A empresa espera que o aparelho em funcionamento gere dados suficientes para, no futuro, técnicas de aprendizado de máquina possam captar, por exemplo, efeitos colaterais de tratamentos do câncer. Assim, poderá ajudar no desenvolvimento de um medicamento. Outro passo adiante seria sugerir tratamentos mais eficazes levando em conta variáveis como a região onde a criança mora e seu histórico médico.

Joel de Oliveira Junior com os filhos Arthur e Victor - Acervo pessoal - Acervo pessoal
Joel de Oliveira Junior com os filhos Arthur e Victor
Imagem: Acervo pessoal

Mudando de jogo

Em apresentações de planos de negócios, era comum Joel ouvir que ficaria rico com o desenvolvimento do dispositivo.

Uma vez, uma pessoa que não sabia a história do Lucas disse que eu poderia cobrar o quanto eu quisesse pelo monitoramento porque 'pai de criança doente paga'. Mas não é isso que eu quero. Não preciso de cinco Ferraris, dez apartamentos

Como a Luckie Tech precisa pagar as contas, vai cobrar o valor de R$ 250 por criança para fazer o monitoramento. Atualmente, não são os pais que pagam esta conta, mas o SUS (Sistema Único de Saúde) e os convênios médicos.

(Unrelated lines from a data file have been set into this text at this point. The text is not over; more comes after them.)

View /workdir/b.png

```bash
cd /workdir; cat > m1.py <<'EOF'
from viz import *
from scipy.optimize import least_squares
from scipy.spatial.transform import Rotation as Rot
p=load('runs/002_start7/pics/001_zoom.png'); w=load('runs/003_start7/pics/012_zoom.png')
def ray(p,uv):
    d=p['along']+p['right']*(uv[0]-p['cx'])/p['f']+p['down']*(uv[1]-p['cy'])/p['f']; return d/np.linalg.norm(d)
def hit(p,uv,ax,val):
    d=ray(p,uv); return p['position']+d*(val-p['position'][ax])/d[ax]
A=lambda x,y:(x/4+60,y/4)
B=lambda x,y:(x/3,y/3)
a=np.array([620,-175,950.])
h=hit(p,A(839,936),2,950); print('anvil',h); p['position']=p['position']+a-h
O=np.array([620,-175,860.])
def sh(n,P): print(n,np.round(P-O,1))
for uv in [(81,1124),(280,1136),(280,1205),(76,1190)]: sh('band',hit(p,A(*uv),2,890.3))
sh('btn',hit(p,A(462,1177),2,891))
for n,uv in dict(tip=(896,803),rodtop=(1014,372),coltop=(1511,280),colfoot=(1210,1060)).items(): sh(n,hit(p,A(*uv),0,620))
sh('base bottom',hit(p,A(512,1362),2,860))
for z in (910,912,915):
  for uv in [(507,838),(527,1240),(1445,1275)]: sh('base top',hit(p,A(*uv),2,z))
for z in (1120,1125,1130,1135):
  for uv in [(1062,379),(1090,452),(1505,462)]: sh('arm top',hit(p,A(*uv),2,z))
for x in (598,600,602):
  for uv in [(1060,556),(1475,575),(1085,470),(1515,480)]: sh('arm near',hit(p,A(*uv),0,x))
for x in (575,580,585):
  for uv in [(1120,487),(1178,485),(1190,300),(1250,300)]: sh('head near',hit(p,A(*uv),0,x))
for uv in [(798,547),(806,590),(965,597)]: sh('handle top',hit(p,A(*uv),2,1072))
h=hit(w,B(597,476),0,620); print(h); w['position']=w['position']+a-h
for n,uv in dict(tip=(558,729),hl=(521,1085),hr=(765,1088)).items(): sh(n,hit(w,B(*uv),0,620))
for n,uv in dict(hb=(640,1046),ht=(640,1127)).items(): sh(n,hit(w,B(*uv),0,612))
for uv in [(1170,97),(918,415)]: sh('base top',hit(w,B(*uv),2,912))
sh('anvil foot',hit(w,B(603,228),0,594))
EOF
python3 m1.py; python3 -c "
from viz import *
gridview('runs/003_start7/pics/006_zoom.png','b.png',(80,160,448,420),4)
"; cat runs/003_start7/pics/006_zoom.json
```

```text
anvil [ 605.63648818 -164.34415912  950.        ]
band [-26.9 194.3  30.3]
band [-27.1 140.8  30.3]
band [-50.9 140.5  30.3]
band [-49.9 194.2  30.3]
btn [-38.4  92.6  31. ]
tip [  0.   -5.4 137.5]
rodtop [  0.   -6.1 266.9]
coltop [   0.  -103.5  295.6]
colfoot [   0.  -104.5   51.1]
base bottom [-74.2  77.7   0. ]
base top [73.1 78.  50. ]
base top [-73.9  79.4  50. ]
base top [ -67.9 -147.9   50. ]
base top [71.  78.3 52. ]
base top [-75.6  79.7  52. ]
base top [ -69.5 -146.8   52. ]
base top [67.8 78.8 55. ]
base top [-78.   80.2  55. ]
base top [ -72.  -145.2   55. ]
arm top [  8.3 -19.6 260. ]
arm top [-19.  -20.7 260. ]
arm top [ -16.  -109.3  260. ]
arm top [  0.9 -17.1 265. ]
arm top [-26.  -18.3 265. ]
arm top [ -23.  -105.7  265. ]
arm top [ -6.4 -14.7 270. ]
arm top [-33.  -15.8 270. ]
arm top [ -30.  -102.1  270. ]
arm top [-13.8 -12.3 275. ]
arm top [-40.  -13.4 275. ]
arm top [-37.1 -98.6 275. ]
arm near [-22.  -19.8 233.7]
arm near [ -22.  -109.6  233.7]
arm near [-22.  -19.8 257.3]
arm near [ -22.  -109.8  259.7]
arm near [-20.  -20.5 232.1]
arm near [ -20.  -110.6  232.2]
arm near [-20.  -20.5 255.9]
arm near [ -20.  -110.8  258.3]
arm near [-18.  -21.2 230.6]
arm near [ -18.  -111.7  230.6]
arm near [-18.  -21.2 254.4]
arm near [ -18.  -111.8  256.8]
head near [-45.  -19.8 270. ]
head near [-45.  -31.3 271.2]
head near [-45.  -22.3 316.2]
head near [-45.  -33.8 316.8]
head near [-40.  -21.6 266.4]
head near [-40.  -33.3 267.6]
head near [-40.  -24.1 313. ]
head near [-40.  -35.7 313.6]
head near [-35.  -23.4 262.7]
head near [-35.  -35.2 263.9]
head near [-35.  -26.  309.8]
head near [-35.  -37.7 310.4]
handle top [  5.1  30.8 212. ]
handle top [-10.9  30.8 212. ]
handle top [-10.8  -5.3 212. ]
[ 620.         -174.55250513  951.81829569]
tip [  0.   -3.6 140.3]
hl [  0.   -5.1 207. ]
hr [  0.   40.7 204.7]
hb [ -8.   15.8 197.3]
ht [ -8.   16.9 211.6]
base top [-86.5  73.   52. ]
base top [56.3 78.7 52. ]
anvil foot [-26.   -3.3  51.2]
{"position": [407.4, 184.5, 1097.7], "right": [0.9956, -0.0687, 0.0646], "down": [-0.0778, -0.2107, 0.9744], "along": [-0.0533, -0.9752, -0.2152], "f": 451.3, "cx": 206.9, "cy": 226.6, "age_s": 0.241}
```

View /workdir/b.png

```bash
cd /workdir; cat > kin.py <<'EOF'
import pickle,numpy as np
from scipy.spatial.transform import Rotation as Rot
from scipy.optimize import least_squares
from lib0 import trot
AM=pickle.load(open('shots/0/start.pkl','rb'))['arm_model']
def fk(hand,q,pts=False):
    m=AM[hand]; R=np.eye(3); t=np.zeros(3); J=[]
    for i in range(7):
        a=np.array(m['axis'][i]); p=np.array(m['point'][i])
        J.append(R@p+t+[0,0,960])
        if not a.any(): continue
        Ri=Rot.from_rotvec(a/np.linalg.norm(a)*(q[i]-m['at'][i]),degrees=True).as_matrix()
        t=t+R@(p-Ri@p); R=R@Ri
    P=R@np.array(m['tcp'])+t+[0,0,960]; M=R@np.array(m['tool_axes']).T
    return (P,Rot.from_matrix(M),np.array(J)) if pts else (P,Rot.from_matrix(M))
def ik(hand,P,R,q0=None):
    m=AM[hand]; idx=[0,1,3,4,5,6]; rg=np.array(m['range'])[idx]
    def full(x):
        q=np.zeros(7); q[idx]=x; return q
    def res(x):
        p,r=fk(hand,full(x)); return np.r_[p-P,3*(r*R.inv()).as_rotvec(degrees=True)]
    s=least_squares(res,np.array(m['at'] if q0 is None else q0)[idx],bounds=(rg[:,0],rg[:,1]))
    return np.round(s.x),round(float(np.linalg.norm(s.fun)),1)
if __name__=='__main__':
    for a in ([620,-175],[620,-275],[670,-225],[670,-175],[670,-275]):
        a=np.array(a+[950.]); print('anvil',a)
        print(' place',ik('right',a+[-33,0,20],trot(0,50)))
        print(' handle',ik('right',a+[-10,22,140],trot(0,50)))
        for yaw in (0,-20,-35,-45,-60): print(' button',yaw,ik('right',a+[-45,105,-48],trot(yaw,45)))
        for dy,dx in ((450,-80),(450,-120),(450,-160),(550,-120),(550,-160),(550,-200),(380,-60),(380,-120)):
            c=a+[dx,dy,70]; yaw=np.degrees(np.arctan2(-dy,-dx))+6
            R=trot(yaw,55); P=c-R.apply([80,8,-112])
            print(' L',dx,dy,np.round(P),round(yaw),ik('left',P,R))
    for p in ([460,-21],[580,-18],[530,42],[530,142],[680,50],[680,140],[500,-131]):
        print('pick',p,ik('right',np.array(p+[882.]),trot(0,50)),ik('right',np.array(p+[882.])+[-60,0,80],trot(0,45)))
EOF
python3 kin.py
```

"O nosso foco é negociar com outras empresas, não levar essa conta para os pais, que já gastam por volta de R$ 35 mil por mês no tratamento de seus filhos. Por isso, temos que baratear o custo do nosso serviço para que possamos fazer negócio com instituições médicas".

Este posicionamento surgiu, segundo Joel, após a morte de Lucas. "Antes eu era muito focado em dinheiro, com a falácia de que era para dar o melhor aos meus filhos", diz o pai de Victor, 11, e Arthur, 6. "Mas é mentira, é para você mesmo. O filho quer um abraço, um carinho".

Por isso, sete anos depois da partida do menino, o engenheiro tem criado bons momentos também com seus filhos. "Senti uma necessidade maior de ficar mais perto deles. Pelo menos algo bom surgiu desse momento tão doloroso. É difícil, mas é natural".